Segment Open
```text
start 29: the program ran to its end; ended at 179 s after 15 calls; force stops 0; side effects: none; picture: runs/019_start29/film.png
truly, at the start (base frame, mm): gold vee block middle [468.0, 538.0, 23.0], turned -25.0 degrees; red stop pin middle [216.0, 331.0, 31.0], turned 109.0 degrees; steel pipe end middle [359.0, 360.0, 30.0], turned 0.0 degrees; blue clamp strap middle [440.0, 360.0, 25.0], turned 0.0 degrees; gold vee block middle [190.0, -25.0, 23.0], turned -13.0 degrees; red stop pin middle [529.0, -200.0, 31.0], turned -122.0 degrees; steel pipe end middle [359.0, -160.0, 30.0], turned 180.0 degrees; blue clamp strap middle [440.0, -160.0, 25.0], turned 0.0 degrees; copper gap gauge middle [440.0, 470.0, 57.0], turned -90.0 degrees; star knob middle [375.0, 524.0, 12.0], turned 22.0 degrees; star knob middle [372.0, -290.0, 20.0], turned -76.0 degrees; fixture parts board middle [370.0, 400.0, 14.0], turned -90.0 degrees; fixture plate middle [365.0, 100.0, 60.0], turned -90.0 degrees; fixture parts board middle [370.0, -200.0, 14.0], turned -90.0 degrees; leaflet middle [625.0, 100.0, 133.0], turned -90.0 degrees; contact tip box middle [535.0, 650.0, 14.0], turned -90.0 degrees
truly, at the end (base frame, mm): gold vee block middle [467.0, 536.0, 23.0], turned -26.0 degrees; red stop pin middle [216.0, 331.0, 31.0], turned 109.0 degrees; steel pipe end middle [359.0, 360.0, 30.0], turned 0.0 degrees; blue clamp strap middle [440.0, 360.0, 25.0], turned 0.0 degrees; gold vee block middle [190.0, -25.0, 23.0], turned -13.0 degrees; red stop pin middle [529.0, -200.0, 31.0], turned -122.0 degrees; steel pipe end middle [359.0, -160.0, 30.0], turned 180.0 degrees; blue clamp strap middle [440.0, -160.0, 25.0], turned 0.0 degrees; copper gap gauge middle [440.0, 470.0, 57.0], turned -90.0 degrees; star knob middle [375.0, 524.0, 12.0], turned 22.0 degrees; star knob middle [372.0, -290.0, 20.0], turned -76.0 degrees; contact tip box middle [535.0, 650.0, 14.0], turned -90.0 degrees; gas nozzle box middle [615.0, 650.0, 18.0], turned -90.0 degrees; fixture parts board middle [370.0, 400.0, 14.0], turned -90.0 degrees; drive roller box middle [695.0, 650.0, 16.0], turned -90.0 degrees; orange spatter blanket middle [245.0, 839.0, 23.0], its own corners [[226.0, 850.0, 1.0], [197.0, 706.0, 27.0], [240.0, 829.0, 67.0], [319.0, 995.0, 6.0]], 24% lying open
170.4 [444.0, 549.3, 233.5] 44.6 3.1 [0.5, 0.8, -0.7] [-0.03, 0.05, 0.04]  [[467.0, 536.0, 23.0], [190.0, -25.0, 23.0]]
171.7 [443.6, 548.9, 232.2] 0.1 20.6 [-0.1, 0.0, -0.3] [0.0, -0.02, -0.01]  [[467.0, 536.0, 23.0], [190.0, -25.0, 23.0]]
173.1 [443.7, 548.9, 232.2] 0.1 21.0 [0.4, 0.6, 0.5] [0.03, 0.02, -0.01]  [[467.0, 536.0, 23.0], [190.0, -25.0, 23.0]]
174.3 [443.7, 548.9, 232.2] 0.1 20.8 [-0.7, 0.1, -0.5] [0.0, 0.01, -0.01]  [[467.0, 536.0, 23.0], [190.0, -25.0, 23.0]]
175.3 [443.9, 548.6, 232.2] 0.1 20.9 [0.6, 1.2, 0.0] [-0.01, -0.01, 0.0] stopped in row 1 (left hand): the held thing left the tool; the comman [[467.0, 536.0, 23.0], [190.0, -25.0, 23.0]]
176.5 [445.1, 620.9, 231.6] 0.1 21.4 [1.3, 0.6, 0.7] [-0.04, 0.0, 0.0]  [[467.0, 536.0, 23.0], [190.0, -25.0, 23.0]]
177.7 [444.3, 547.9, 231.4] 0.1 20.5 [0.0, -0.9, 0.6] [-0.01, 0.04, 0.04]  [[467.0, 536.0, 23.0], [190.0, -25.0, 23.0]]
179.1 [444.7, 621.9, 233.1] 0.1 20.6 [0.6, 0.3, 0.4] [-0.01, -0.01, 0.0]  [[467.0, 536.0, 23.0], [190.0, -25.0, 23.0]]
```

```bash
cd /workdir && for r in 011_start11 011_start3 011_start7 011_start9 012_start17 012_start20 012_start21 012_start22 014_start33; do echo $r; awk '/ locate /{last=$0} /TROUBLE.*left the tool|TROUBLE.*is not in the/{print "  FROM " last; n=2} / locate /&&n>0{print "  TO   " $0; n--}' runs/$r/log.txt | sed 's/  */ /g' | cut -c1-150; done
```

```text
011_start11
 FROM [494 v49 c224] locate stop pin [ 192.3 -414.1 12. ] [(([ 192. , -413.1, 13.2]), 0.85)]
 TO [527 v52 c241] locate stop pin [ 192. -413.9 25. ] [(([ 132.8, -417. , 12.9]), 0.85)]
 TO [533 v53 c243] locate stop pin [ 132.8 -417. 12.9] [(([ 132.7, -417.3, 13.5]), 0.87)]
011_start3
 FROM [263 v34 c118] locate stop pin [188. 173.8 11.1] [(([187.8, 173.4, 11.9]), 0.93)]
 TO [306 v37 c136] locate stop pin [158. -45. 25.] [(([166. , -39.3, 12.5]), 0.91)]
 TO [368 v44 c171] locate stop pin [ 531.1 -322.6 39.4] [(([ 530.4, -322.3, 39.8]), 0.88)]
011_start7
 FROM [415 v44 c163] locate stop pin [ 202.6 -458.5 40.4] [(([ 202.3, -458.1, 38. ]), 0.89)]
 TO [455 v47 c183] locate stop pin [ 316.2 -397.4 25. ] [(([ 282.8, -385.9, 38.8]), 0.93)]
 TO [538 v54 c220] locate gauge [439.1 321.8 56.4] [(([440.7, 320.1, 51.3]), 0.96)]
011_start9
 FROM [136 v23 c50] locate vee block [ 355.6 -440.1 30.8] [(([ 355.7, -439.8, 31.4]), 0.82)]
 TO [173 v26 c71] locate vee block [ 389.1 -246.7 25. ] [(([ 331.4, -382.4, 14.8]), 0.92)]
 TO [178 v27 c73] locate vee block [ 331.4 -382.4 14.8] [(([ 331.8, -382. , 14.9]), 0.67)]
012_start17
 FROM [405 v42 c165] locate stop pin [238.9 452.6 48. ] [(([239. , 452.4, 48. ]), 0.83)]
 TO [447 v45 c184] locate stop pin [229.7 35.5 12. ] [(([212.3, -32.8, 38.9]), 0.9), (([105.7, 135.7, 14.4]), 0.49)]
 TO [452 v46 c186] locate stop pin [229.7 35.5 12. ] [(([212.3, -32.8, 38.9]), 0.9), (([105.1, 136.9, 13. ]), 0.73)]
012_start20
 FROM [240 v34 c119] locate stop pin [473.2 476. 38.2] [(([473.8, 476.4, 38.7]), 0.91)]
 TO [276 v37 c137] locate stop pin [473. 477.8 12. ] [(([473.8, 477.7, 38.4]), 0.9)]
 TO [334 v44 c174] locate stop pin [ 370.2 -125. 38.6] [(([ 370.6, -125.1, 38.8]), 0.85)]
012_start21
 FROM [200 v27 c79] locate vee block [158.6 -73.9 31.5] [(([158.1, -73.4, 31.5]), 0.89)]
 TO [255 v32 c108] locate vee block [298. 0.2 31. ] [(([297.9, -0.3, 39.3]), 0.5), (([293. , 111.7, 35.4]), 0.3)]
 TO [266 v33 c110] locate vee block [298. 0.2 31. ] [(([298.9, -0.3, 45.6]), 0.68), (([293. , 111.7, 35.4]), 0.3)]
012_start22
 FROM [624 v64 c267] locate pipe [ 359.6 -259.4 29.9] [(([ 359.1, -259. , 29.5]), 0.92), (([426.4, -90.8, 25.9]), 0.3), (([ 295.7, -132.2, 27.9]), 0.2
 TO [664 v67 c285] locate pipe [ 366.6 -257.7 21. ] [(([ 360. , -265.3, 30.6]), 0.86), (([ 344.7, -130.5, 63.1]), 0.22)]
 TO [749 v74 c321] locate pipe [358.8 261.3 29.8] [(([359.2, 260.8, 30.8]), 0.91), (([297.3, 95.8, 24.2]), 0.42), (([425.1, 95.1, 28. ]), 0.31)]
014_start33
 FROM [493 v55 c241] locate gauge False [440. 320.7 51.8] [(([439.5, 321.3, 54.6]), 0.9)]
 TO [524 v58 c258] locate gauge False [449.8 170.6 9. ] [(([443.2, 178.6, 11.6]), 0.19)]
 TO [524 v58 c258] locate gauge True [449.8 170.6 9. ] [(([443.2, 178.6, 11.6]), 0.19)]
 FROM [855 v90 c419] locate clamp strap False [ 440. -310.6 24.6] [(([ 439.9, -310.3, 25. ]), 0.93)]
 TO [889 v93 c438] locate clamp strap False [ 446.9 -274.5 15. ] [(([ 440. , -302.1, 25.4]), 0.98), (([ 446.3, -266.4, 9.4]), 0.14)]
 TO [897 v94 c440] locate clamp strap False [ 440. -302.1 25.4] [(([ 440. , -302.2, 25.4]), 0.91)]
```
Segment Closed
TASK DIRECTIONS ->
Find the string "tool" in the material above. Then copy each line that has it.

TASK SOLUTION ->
175.3 [443.9, 548.6, 232.2] 0.1 20.9 [0.6, 1.2, 0.0] [-0.01, -0.01, 0.0] stopped in row 1 (left hand): the held thing left the tool; the comman [[467.0, 536.0, 23.0], [190.0, -25.0, 23.0]]
cd /workdir && for r in 011_start11 011_start3 011_start7 011_start9 012_start17 012_start20 012_start21 012_start22 014_start33; do echo $r; awk '/ locate /{last=$0} /TROUBLE.*left the tool|TROUBLE.*is not in the/{print "  FROM " last; n=2} / locate /&&n>0{print "  TO   " $0; n--}' runs/$r/log.txt | sed 's/  */ /g' | cut -c1-150; done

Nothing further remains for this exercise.